Non soltanto alle Unità Speciali di Continuità Assistenziale, cosiddette Usca, sarà affidata la gestione domiciliare dei casi sospetti e confermati di pazienti Covid-19: grandi responsabilità avranno anche i medici di medicina generale (MMG) e i pediatri di libera scelta (PLS), ai quali saranno affidati compiti di cura (tramite un protocollo unico contenente le indicazioni terapeutiche), di monitoraggio e, entro certi limiti, di diagnosi per i loro assistiti (attraverso i tamponi rapidi antigenici).

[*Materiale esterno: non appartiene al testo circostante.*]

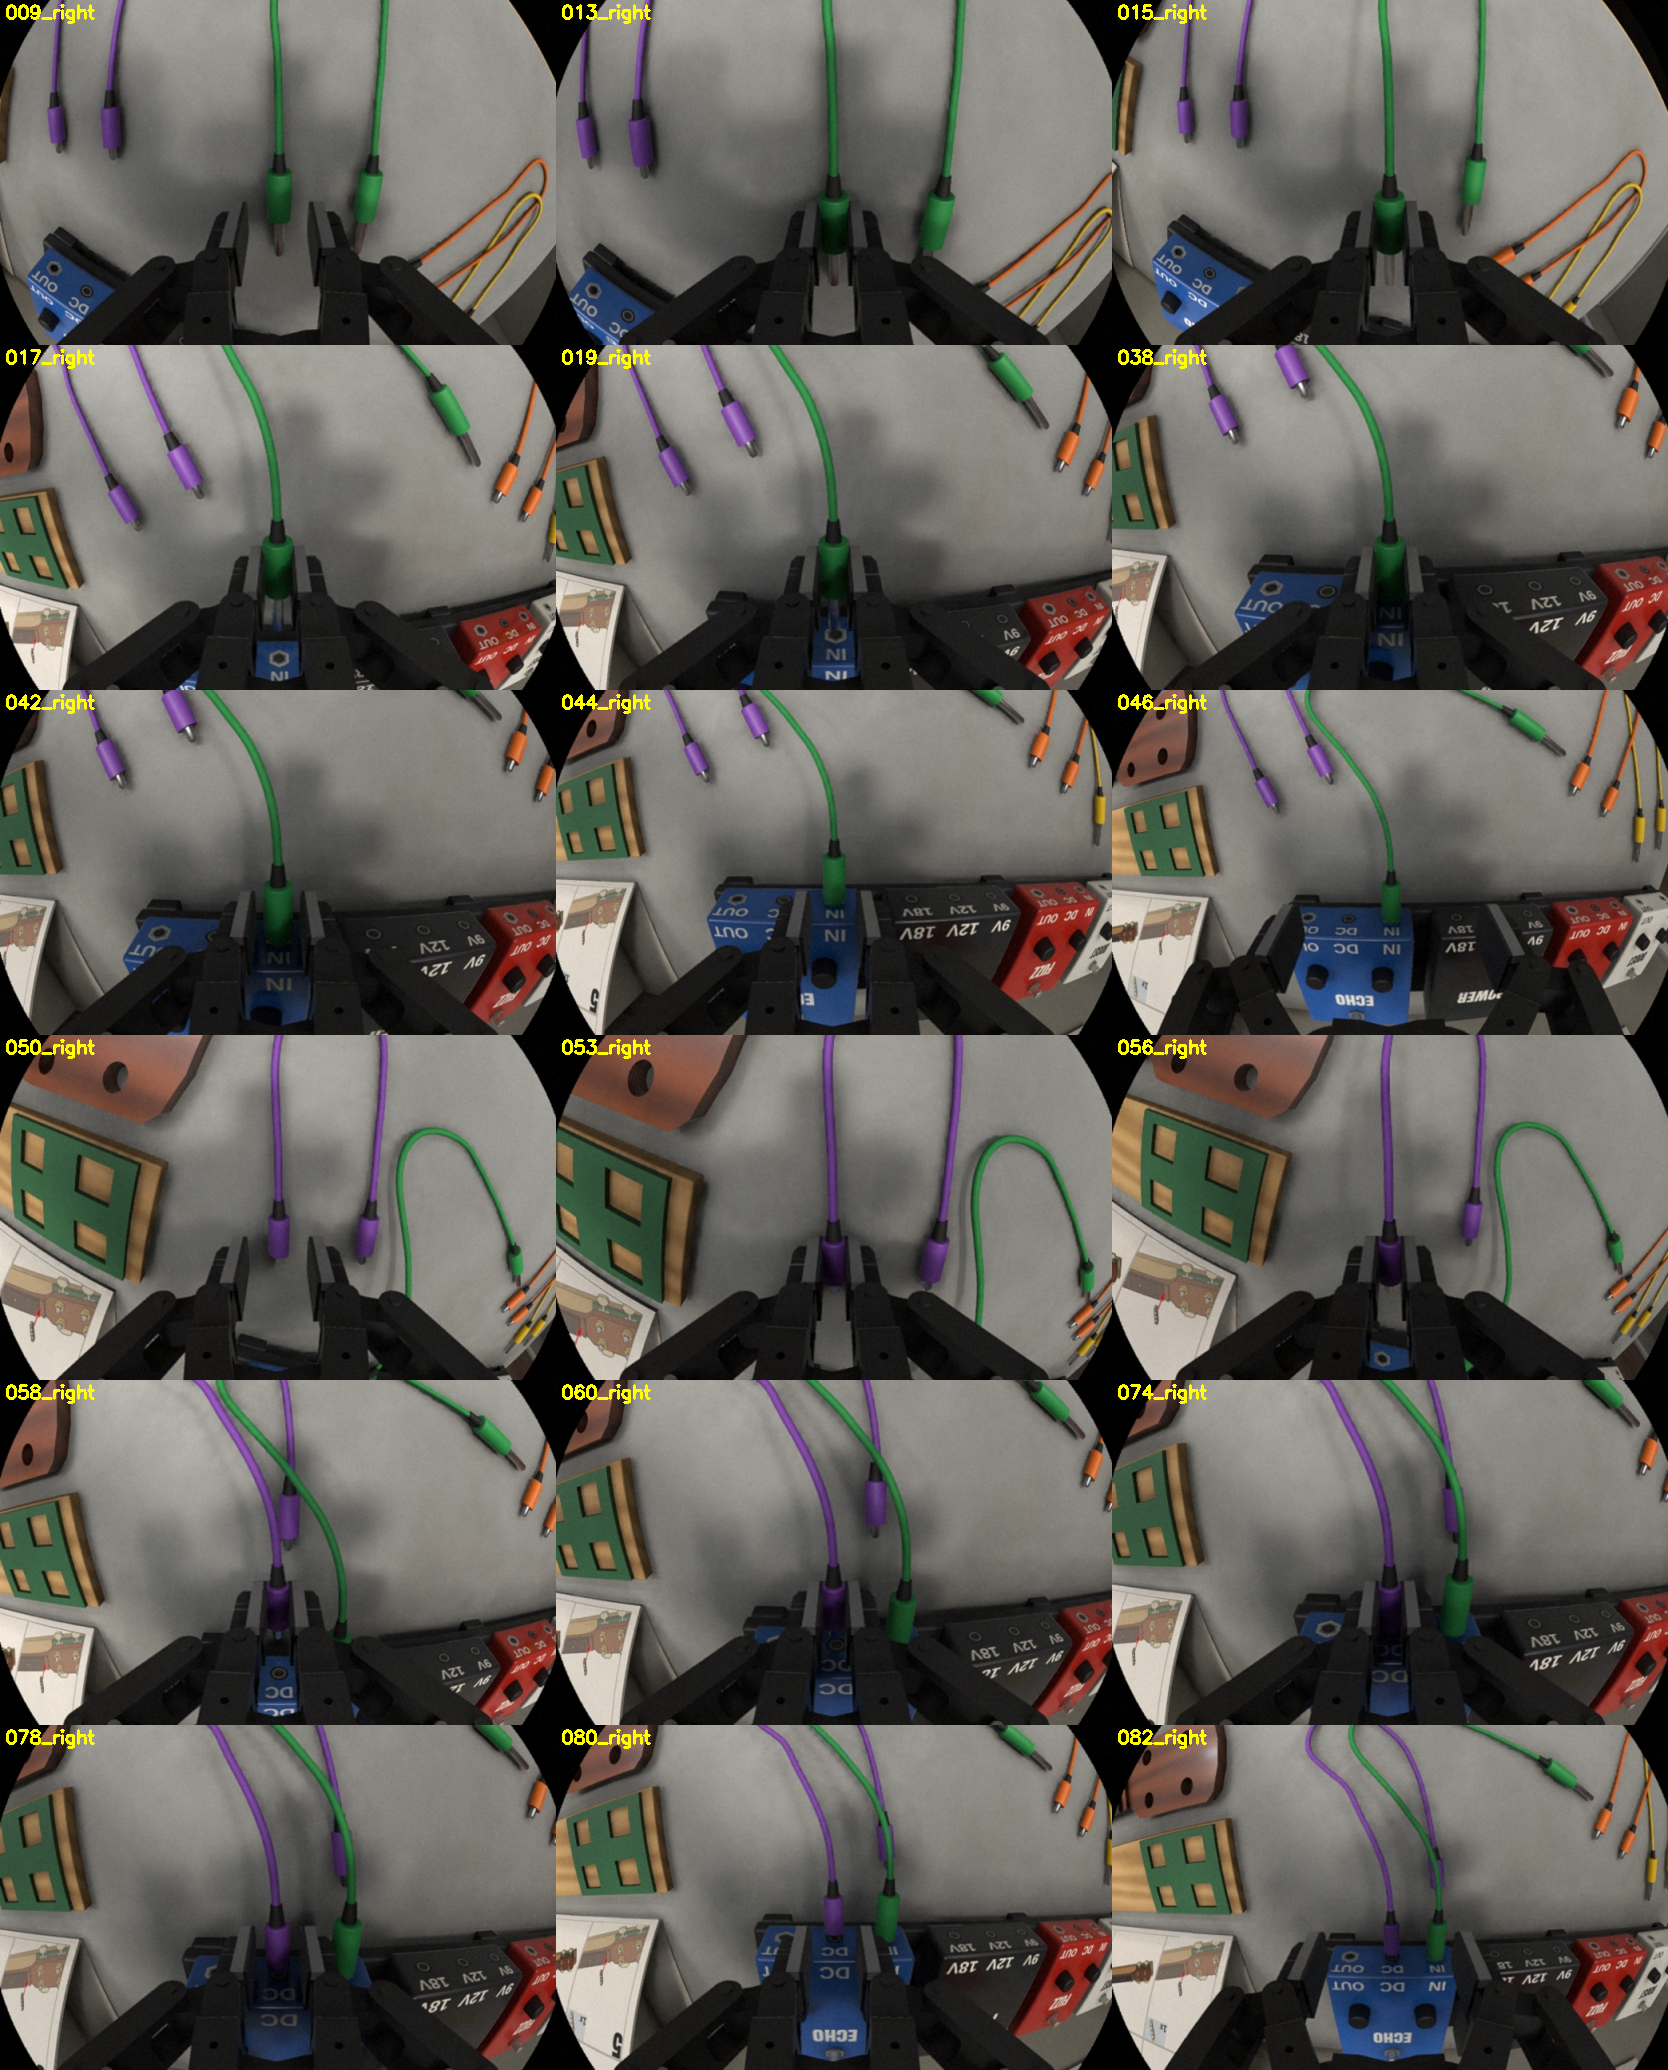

È quanto sottoscritto per la Puglia venerdì 20 novembre nel “Protocollo d’intesa della Medicina generale e della Pediatria di libera scelta per il rafforzamento delle attività territoriali di prevenzione della trasmissione di Sars-CoV-2 a supporto delle attività di sanità pubblica”, firmato, oltre che dalla maggior parte delle organizzazioni sindacali di medici, dall’assessore regionale alla Sanità, professor Pier Luigi Lopalco, e dal direttore del Dipartimento per la Promozione della Salute, dottor Vito Montanaro. L’accordo prevede l’applicazione delle relative linee di comportamento a situazioni molto diverse tra loro: si rivolge, infatti, alla gestione dei casi sospetti, dei casi confermati e dei contatti stretti di casi confermati. In particolare, i medici di famiglia e continuità assistenziale e i pediatri di libera scelta prenderanno in carica a distanza i propri assistiti posti in isolamento o quarantena, determinando l’inizio e la fine di quest’ultima, fornendo ai soggetti interessati le informazioni igienico sanitarie e comportamentali da seguire nel periodo di osservazione e prenotando i tamponi molecolari per i pazienti sintomatici, nonché eseguendo i tamponi rapidi antigenici per i contatti stretti asintomatici dopo 10 giorni di quarantena e per ogni altro caso sospetto di contatto che il medico o il pediatra, dopo la visita, ritengano di sottoporre a test rapido. Le Usca, invece, gestiranno a domicilio i pazienti che non necessitano di ricovero ospedaliero ed effettueranno i tamponi molecolari nasofaringei.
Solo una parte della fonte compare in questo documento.